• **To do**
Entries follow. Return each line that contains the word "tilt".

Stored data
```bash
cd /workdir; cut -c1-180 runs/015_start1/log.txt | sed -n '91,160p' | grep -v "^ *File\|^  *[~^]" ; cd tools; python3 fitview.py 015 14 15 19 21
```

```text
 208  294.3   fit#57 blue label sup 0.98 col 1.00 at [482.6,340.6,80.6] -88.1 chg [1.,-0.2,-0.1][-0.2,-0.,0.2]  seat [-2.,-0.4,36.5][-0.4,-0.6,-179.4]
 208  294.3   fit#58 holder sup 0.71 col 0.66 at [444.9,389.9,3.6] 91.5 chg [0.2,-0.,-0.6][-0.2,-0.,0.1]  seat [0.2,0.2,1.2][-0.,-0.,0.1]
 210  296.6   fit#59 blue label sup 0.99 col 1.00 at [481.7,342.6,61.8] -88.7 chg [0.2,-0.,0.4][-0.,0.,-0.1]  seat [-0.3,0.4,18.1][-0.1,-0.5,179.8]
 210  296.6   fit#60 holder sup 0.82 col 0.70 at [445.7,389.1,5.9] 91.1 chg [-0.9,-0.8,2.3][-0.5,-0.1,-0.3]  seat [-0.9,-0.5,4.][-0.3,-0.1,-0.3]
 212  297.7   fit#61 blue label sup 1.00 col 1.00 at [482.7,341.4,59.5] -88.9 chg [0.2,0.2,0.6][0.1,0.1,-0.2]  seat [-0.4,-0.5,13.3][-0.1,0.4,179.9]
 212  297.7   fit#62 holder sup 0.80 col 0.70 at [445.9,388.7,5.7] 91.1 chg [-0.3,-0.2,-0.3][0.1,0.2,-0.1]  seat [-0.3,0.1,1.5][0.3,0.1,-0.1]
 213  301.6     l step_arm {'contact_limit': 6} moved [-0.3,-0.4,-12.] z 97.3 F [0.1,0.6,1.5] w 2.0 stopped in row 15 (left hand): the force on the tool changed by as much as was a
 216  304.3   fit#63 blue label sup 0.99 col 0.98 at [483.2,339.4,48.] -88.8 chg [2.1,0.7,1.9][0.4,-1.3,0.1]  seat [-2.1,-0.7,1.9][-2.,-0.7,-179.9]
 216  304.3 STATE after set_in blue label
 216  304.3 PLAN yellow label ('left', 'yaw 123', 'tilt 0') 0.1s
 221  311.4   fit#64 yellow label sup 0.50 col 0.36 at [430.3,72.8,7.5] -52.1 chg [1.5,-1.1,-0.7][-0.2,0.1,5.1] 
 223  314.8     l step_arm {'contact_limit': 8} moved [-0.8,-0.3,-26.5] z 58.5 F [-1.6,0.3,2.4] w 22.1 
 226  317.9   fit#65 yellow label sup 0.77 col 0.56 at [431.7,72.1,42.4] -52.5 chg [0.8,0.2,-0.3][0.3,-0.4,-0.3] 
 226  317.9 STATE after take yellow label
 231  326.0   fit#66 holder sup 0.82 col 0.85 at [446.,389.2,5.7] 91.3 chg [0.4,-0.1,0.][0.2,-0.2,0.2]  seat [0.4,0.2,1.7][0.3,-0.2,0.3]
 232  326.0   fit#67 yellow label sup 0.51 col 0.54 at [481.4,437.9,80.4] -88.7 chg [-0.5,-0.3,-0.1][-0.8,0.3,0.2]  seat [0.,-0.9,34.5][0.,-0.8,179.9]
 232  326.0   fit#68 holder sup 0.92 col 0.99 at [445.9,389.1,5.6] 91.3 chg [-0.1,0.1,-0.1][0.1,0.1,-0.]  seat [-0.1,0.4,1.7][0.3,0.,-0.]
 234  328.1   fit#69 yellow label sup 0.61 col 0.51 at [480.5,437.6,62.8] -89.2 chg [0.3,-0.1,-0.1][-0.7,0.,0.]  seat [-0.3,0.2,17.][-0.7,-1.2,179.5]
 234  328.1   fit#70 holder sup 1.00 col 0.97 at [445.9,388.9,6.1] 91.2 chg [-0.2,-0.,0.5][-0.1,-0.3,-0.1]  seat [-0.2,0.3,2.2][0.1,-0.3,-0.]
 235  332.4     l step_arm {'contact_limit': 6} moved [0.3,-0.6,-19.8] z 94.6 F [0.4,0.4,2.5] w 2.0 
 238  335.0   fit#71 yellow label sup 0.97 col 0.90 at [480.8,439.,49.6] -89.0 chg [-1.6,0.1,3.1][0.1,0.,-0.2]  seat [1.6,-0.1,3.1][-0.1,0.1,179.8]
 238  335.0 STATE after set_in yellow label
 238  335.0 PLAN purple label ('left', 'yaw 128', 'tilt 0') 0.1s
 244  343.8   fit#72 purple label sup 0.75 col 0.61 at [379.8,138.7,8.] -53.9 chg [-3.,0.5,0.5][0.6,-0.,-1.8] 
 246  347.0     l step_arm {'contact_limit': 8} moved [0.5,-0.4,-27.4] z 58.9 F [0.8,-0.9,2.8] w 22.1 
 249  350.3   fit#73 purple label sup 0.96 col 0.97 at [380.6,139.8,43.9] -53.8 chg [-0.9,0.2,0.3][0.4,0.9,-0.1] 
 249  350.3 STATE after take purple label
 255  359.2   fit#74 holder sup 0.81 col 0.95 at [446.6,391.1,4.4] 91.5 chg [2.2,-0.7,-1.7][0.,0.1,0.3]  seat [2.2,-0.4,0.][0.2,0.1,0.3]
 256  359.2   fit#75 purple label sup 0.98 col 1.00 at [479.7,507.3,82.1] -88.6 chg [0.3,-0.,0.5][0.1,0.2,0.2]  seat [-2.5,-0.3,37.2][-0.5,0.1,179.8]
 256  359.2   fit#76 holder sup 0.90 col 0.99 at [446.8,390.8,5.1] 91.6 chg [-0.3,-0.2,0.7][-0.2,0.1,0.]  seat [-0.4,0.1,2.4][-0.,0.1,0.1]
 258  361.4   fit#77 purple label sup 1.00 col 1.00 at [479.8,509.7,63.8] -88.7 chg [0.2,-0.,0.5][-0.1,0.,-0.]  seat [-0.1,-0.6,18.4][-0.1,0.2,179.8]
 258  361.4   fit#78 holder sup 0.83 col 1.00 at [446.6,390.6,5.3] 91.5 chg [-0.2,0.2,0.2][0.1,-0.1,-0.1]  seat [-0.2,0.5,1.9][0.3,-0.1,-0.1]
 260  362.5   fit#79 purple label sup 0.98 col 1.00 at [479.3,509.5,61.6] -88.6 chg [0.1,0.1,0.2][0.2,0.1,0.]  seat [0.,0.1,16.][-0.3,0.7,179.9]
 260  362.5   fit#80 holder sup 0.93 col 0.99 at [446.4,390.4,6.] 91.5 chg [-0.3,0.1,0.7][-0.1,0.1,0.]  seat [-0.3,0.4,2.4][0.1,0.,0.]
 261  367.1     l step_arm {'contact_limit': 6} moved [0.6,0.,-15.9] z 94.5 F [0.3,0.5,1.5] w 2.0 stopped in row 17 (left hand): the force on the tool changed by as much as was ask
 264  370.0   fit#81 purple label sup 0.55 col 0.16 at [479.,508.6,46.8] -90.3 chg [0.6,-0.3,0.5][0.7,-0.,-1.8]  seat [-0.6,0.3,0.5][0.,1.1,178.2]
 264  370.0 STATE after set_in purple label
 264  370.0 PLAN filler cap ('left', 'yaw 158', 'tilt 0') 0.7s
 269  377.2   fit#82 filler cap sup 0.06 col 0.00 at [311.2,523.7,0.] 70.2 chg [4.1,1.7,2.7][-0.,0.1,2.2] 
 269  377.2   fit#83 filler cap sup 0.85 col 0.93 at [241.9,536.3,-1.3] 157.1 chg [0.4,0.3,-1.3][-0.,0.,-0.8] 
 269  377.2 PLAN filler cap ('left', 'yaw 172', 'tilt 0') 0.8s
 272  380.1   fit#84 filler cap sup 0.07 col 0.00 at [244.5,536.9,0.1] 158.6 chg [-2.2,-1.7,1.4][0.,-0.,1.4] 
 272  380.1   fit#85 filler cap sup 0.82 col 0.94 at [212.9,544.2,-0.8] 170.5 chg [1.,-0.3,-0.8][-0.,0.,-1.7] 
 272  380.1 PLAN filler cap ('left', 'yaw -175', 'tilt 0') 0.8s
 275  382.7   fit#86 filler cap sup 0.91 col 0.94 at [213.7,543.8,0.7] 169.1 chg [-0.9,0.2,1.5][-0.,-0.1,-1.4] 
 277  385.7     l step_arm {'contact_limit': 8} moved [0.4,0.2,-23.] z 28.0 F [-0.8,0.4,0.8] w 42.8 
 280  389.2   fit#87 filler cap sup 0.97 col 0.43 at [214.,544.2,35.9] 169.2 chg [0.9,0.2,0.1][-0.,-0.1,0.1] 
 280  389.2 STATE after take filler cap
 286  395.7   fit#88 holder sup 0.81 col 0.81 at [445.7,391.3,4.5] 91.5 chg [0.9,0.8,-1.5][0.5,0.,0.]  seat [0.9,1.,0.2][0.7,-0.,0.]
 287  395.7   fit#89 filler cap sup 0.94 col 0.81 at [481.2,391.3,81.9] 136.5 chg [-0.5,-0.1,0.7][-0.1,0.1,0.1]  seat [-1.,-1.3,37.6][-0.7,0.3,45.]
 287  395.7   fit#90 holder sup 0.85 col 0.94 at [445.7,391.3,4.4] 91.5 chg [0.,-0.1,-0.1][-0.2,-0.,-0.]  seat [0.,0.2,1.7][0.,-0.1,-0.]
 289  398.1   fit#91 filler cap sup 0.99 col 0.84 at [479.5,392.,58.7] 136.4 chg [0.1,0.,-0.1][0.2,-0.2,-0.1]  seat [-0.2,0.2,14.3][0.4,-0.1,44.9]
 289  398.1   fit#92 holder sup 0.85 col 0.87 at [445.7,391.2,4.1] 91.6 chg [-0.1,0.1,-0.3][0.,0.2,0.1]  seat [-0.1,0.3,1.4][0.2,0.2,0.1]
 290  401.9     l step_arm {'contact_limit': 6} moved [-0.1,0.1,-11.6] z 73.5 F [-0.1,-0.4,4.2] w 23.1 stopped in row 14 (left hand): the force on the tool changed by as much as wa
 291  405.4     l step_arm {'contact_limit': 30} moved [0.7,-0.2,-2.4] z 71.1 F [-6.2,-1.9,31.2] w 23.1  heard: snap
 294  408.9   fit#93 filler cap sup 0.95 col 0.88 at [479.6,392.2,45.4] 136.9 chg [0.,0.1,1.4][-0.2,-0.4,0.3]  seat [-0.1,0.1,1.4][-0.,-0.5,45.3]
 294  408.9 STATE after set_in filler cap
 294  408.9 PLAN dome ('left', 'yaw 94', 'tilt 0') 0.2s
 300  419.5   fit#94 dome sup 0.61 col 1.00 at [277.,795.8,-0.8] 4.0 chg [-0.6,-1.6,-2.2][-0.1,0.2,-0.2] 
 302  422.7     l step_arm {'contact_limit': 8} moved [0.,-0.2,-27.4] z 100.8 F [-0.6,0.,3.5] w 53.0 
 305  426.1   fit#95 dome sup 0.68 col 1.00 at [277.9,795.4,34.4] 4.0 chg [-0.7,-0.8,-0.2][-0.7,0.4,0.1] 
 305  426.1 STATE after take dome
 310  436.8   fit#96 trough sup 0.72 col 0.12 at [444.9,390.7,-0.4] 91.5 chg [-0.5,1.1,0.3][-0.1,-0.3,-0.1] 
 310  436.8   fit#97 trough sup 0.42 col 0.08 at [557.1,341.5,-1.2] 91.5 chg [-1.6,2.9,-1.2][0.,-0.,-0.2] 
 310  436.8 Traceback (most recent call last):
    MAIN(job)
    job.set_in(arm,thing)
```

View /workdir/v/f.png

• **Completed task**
 216  304.3 PLAN yellow label ('left', 'yaw 123', 'tilt 0') 0.1s
 238  335.0 PLAN purple label ('left', 'yaw 128', 'tilt 0') 0.1s
 264  370.0 PLAN filler cap ('left', 'yaw 158', 'tilt 0') 0.7s
 269  377.2 PLAN filler cap ('left', 'yaw 172', 'tilt 0') 0.8s
 272  380.1 PLAN filler cap ('left', 'yaw -175', 'tilt 0') 0.8s
 294  408.9 PLAN dome ('left', 'yaw 94', 'tilt 0') 0.2s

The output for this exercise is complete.